Alice picks up the lantern and wipes the rain off the stool for her mom. Angie hesitates and then sits. Alice sets the lantern down and then kneels in the dirt. She pulls a Snickers bar out of the jacket pocket, unwraps it, and hands half to her mom.
“Snickers?”
“Dad’s favorite.”
“Really?”
“You didn’t know that?”
“Nope.”
They eat the Snickers.
“Normally, when Dad and I would do this the sun would be shining and some birds would be singing and . . .”
“I know, I know . . .”
“And you’d just sort of feel things beginning and things continuing . . . the way some things get to continue . . . because it’s the same things that are beginning every spring . . . and it’s like . . . so full of hope, you know? To put those seeds in the ground every year.”
Alice hasn’t said this many words in a row to her mother in a long time. She wonders if it’s the dark that is letting her talk like this. Or the fact that Angie has entered Alice’s world for a change.

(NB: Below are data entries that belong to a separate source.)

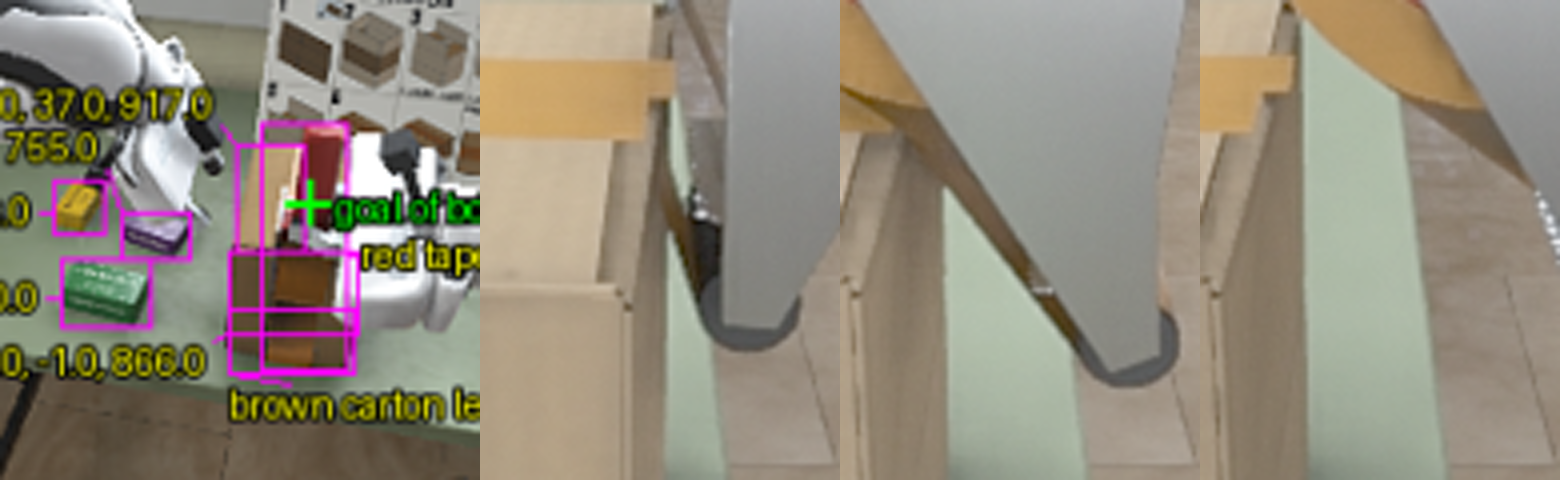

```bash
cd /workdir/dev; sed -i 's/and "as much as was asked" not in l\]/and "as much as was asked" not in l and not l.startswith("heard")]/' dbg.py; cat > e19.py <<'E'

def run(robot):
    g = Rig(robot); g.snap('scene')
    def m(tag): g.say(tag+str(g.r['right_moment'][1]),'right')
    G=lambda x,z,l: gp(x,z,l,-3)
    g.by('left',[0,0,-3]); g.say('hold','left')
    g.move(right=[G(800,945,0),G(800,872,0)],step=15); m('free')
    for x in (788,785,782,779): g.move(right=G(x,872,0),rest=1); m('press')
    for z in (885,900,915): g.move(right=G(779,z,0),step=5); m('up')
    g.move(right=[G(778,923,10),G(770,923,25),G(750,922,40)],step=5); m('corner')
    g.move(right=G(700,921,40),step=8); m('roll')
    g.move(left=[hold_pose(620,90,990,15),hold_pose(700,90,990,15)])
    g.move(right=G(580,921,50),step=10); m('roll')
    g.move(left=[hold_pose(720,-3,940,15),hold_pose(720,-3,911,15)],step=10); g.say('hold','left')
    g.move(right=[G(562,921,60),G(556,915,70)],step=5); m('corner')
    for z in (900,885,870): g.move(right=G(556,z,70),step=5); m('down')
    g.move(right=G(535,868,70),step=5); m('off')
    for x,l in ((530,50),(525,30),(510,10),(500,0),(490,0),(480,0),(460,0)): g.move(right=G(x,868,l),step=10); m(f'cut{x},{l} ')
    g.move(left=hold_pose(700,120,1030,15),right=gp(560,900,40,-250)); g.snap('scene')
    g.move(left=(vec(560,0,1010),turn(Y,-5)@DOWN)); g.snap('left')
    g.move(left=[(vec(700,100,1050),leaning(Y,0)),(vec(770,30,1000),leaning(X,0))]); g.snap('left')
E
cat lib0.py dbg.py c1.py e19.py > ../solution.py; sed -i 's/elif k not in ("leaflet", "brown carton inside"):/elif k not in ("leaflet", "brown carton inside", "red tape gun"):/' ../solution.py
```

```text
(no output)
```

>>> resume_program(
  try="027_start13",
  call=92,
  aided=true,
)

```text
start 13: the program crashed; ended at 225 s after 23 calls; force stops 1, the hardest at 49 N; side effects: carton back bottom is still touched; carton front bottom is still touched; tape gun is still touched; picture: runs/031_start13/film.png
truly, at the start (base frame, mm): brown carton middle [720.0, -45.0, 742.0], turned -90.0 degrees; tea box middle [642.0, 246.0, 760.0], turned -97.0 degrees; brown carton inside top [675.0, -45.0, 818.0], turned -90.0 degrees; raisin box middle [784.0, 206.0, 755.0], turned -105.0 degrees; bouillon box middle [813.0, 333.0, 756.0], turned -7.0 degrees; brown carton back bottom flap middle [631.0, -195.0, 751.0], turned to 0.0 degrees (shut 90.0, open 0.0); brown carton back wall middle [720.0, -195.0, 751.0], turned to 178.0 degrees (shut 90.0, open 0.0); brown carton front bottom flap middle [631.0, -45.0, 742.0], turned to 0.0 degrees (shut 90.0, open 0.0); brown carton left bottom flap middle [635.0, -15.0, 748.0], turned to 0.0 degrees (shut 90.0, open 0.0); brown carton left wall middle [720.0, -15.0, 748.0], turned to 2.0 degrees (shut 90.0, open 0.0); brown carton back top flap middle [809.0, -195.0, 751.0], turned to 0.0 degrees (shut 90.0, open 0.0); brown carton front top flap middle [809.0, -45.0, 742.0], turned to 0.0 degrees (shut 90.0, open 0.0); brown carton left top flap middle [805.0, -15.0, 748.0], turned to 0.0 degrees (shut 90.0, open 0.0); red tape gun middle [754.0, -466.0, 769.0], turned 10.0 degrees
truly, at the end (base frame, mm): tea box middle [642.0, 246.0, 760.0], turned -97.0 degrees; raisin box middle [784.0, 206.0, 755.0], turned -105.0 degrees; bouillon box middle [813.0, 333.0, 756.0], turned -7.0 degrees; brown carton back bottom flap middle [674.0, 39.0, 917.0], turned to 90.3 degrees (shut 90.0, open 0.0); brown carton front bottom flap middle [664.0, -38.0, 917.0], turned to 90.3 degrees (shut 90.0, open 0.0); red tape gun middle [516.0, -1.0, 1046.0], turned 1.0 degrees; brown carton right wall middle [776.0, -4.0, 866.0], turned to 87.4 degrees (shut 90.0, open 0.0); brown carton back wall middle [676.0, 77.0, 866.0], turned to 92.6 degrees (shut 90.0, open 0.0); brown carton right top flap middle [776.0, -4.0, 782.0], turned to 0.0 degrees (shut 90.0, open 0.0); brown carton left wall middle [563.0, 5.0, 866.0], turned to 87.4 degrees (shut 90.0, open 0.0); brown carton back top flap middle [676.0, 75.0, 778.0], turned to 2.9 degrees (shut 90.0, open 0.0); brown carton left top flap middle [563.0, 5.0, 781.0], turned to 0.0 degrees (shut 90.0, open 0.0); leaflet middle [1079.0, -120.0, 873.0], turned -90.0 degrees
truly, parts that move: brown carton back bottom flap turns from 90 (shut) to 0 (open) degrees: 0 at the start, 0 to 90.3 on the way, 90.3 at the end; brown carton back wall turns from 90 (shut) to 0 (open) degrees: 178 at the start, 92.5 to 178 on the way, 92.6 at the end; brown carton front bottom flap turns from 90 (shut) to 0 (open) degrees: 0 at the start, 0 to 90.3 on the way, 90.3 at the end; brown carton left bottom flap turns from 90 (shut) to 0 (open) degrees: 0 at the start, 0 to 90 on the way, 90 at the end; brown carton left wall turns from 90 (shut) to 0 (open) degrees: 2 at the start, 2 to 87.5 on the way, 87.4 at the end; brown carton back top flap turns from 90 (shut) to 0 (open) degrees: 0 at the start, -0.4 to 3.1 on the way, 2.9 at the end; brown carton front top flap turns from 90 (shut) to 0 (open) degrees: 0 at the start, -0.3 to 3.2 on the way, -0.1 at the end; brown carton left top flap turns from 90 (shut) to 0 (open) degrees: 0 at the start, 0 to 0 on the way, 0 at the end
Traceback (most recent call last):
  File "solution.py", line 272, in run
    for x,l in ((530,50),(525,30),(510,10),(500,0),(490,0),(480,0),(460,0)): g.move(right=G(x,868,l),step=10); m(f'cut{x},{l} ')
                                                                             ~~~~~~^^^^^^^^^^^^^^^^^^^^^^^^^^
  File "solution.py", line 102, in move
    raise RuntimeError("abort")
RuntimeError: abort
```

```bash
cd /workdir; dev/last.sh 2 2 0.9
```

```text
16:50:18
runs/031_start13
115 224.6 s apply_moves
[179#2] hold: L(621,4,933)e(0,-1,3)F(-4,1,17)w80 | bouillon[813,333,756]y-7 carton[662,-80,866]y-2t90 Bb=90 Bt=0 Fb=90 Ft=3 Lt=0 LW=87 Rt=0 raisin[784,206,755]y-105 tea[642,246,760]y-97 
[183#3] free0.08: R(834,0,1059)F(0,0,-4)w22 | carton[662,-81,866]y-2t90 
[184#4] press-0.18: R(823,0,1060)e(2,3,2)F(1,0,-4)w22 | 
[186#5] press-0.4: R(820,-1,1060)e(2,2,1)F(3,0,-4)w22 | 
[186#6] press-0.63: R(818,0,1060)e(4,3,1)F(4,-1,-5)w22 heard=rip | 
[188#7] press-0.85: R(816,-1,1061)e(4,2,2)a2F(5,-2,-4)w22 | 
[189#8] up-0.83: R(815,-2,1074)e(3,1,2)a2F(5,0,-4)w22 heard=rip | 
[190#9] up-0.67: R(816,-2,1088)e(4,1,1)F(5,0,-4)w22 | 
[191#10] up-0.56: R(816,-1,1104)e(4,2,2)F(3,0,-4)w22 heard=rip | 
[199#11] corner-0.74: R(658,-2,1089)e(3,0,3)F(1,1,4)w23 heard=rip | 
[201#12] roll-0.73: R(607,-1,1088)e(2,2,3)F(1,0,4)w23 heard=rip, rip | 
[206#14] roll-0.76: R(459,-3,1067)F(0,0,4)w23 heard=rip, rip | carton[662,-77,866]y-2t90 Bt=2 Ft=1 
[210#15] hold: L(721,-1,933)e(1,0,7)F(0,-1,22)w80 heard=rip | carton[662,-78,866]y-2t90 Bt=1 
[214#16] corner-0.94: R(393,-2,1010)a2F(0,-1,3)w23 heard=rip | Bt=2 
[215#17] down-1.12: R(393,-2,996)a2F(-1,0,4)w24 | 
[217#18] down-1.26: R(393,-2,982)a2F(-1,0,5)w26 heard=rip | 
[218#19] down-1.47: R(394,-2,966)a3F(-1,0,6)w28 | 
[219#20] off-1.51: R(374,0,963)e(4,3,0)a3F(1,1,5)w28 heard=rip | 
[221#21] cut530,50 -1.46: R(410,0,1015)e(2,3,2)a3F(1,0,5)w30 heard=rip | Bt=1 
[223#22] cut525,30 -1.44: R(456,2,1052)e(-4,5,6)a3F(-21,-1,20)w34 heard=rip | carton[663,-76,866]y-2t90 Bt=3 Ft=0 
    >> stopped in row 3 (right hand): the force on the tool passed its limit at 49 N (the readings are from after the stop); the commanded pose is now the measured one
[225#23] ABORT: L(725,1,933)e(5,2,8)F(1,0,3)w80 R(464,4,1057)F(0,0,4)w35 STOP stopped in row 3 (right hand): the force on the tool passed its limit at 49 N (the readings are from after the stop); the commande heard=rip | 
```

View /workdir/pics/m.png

“Can you smell that smell?”
Angie sniffs, skeptical and dubious that there could be something out here she would actually like to smell. Because while she may like big animals and barns and farmers and farmers’ wives, she does not, in any way, shape, or form, like dirt.
“Which smell?”
“All of them.”
“Honey, the garden isn’t really—”
“Ellie told me a new word today.
Petrichor.
The loamy smell that rises from the ground after rain. Isn’t it cool that there’s a word for that?”
“Ellie and her dictionary.”
“It’s there. Just like she said. It’s there.”
Water is now dripping from Angie’s neck down Angie’s back and she is wishing she could enter into the spirit of all of this with Alice a bit more fully, that she could just inhale
petrichor
like a really good sport, but just as fervently she is wishing she could get inside her nice, dry house.
“So . . . is that enough communing with nature for one night?”
Alice laughs.
“You go in. I’ll put the tools away.”
Angie picks up her umbrella and heads back to the house. She’s washing her hands at the kitchen sink and looks up to see that Alice is still in the garden, still kneeling in the dirt. The light from the lantern barely illuminates her. Angie turns out the kitchen light and returns to the window, thinking she might be able to see a little better. What is she waiting for? Her father’s voice? A miracle? Is she praying?